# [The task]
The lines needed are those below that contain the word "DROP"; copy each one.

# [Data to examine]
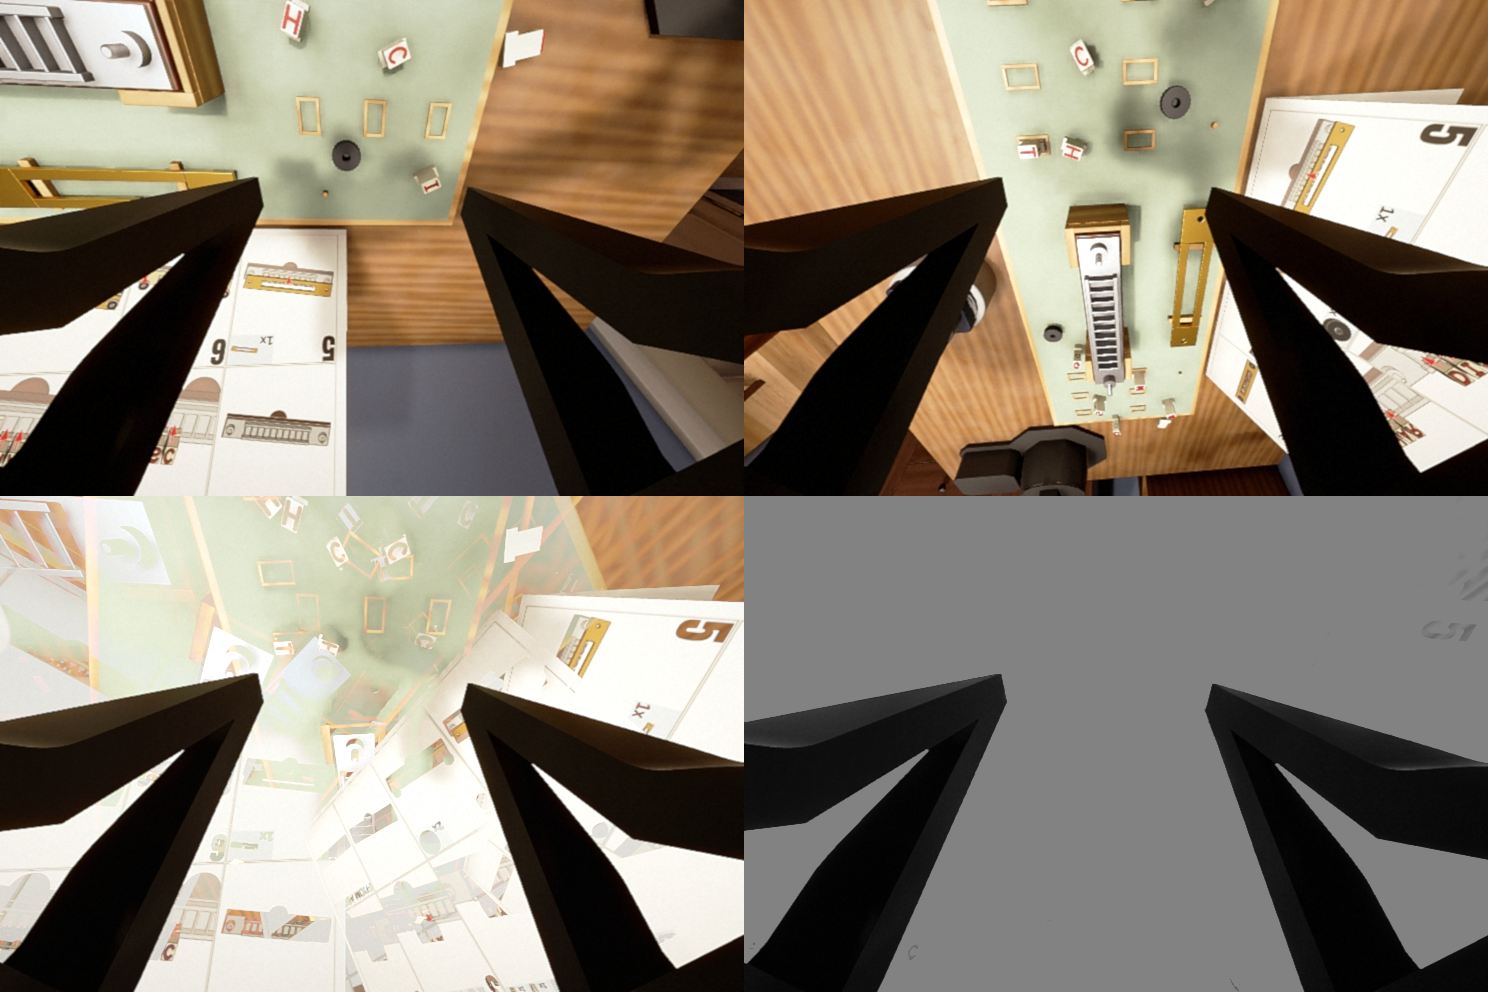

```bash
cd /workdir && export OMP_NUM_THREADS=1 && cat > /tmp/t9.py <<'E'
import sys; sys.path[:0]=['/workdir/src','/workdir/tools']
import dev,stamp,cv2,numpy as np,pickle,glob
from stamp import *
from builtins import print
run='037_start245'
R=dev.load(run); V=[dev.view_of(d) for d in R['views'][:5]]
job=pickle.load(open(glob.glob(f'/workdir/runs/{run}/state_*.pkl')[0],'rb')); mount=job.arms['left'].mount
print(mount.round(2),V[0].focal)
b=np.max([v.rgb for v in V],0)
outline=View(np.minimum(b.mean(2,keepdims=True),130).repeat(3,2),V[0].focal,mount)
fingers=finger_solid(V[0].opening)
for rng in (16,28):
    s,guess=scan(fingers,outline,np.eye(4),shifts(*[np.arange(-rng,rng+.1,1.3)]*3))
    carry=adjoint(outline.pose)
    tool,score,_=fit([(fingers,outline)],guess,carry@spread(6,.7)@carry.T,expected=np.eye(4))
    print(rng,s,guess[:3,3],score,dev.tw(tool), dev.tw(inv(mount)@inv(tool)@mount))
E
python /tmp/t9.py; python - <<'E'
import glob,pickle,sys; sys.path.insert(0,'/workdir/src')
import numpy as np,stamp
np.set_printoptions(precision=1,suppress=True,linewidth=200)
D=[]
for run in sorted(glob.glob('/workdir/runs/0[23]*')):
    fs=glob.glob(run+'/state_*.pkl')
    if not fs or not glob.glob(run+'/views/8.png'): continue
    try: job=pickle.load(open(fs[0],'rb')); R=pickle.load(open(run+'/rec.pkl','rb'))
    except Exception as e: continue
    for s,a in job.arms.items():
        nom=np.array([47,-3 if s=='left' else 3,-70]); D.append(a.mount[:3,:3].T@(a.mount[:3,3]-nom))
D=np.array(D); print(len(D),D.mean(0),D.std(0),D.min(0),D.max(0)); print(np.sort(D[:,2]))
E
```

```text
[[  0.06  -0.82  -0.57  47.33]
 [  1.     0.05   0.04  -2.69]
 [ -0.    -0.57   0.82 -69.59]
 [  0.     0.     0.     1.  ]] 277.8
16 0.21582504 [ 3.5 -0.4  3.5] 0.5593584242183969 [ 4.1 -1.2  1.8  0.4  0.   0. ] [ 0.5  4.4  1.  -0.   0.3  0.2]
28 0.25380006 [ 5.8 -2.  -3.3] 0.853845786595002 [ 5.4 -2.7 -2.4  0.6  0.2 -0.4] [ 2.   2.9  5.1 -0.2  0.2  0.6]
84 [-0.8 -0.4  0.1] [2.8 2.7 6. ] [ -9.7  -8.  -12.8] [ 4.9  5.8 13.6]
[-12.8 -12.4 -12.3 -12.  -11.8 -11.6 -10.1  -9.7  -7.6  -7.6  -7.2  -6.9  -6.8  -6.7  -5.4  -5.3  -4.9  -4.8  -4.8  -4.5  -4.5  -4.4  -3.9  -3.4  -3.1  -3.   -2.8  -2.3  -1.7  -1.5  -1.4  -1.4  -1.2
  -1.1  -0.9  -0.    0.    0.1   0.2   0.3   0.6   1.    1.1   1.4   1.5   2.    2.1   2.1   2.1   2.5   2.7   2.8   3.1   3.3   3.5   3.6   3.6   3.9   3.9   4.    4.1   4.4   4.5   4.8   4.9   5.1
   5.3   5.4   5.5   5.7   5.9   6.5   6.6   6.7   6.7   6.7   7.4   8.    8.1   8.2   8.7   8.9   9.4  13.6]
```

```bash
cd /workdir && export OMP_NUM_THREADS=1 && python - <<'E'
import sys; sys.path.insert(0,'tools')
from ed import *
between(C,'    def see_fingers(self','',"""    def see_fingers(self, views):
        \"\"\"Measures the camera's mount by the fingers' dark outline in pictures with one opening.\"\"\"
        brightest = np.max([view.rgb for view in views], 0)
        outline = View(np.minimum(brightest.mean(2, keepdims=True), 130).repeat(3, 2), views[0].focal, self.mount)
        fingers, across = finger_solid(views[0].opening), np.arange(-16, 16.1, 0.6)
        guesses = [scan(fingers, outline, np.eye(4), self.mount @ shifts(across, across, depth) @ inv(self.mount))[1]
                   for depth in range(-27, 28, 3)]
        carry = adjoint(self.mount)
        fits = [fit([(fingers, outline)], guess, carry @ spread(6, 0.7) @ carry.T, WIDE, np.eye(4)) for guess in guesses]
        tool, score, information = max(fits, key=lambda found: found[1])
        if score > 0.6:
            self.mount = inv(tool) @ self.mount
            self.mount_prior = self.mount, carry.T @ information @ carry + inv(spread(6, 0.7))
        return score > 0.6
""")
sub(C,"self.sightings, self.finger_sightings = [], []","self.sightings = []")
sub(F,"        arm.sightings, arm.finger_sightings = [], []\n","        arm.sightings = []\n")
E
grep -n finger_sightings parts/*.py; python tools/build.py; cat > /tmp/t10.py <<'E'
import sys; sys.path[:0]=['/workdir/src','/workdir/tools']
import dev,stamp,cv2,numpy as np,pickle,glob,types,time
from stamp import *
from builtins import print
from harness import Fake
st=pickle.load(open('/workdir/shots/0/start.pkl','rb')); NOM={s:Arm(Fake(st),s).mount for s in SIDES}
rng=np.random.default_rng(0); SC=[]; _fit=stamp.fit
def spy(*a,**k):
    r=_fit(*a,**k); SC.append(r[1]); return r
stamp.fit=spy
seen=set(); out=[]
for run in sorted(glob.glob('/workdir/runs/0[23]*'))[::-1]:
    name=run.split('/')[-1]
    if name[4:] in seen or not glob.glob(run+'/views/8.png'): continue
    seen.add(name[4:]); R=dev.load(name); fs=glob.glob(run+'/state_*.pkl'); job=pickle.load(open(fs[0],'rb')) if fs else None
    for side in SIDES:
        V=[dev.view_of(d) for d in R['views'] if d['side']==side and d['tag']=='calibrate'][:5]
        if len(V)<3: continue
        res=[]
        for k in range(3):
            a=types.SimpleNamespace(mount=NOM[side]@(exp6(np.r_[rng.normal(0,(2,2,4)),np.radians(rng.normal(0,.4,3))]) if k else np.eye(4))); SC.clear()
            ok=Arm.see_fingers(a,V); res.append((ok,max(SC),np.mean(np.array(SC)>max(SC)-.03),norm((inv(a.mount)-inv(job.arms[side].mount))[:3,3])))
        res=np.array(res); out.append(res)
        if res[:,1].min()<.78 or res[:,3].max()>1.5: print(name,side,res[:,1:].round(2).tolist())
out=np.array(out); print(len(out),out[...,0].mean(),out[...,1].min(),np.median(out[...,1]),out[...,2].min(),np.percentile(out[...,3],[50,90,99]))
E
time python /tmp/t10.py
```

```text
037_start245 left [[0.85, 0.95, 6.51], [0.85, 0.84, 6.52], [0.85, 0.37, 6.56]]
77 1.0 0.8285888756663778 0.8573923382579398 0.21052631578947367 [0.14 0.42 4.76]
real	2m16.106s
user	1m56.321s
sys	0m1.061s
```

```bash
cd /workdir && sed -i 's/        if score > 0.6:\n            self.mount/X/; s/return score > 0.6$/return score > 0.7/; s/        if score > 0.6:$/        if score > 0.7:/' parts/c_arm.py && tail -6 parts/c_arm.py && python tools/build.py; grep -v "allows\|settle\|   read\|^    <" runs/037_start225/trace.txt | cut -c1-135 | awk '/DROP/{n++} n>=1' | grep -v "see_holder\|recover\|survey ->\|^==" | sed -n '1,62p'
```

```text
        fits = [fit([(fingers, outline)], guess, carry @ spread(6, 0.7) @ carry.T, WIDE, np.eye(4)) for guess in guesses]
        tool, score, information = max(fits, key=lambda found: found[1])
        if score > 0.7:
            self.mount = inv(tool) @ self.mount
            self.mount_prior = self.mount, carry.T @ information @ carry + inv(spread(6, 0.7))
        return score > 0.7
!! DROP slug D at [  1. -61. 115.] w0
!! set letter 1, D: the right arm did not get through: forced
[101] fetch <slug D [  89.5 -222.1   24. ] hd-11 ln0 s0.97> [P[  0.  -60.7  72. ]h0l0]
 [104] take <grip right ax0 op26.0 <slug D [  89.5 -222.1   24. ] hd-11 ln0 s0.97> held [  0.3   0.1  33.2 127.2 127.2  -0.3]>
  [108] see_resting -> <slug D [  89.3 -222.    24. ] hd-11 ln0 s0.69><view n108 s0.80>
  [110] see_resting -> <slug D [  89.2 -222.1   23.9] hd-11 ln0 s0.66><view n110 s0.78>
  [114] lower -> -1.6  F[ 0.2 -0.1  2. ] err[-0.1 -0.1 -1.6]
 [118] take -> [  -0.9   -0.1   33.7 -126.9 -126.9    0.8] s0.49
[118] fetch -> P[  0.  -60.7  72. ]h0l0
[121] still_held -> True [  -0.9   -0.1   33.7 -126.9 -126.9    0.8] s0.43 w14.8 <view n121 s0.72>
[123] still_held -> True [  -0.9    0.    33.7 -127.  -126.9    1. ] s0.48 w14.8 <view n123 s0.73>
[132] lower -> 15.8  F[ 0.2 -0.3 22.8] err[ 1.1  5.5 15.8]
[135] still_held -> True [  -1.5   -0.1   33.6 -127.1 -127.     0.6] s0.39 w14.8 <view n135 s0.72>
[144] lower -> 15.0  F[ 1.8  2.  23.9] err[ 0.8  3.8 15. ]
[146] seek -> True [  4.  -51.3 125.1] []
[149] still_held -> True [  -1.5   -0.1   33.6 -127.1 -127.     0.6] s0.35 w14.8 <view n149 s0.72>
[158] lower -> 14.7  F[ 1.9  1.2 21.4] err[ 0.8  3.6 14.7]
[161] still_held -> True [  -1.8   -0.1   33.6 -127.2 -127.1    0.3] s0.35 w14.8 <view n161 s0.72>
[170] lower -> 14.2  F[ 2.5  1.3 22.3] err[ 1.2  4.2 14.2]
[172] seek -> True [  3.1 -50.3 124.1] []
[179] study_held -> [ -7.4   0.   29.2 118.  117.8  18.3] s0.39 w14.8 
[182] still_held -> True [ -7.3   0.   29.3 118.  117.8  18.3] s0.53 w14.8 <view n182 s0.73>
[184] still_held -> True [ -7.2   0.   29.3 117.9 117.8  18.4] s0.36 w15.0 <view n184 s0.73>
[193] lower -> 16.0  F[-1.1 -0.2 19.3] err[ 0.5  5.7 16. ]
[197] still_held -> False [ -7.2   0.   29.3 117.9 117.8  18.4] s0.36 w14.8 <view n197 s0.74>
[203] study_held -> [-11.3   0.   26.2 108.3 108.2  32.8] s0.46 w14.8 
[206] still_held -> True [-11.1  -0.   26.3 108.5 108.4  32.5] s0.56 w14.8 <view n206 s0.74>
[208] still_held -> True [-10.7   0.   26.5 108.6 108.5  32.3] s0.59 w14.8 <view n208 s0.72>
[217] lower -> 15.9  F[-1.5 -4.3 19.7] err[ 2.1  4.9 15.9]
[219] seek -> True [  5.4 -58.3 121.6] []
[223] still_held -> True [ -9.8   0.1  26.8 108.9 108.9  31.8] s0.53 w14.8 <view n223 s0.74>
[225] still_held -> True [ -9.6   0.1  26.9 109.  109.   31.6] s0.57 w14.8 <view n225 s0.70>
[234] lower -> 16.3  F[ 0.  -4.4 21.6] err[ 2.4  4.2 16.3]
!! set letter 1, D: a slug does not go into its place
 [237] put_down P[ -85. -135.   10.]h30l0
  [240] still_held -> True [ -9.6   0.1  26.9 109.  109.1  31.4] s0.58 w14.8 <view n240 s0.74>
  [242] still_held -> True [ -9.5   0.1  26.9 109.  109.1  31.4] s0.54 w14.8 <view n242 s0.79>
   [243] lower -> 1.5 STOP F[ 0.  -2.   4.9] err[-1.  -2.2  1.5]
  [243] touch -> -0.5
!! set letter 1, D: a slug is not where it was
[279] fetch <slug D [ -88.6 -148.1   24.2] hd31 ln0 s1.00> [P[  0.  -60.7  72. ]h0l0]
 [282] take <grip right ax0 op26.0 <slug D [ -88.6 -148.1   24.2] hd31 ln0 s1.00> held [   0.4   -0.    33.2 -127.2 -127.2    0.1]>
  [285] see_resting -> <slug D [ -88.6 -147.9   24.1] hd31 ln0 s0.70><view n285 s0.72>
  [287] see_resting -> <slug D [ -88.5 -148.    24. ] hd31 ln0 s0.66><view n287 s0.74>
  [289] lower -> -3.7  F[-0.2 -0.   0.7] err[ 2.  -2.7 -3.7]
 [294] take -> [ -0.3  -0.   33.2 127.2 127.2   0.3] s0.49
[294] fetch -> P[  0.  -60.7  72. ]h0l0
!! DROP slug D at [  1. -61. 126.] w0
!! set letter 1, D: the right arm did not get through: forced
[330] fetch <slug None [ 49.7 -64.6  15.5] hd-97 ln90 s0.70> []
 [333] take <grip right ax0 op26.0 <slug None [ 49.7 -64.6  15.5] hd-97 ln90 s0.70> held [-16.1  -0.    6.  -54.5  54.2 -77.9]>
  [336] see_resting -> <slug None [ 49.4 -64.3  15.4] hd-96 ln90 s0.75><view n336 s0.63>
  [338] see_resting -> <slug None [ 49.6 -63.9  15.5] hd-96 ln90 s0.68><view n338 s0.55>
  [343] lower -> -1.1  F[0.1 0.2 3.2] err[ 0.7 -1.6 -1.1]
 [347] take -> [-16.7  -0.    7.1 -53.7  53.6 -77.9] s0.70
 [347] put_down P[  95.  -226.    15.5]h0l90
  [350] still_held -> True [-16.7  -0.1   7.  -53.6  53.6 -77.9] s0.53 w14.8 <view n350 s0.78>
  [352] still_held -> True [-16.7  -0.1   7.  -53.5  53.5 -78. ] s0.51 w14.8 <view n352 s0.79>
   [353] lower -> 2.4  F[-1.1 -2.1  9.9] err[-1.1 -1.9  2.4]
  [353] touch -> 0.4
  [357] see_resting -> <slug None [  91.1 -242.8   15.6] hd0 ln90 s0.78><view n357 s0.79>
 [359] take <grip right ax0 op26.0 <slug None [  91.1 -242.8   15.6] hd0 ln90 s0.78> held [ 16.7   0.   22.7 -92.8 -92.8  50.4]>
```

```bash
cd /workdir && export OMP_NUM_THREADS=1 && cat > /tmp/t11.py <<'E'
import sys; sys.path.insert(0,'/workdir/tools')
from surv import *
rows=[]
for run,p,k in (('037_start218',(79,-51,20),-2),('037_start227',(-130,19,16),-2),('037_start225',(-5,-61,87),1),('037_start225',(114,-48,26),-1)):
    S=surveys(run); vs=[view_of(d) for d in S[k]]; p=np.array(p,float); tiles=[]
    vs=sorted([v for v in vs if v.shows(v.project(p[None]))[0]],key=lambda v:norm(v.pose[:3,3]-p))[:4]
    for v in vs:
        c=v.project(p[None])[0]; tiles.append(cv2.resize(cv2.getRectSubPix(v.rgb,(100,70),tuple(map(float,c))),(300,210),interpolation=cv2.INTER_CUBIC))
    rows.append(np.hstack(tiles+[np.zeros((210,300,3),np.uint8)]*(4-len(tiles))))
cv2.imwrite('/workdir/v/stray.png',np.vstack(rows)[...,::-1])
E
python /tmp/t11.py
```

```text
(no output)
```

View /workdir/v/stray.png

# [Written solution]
cd /workdir && sed -i 's/        if score > 0.6:\n            self.mount/X/; s/return score > 0.6$/return score > 0.7/; s/        if score > 0.6:$/        if score > 0.7:/' parts/c_arm.py && tail -6 parts/c_arm.py && python tools/build.py; grep -v "allows\|settle\|   read\|^    <" runs/037_start225/trace.txt | cut -c1-135 | awk '/DROP/{n++} n>=1' | grep -v "see_holder\|recover\|survey ->\|^==" | sed -n '1,62p'
!! DROP slug D at [  1. -61. 115.] w0
!! DROP slug D at [  1. -61. 126.] w0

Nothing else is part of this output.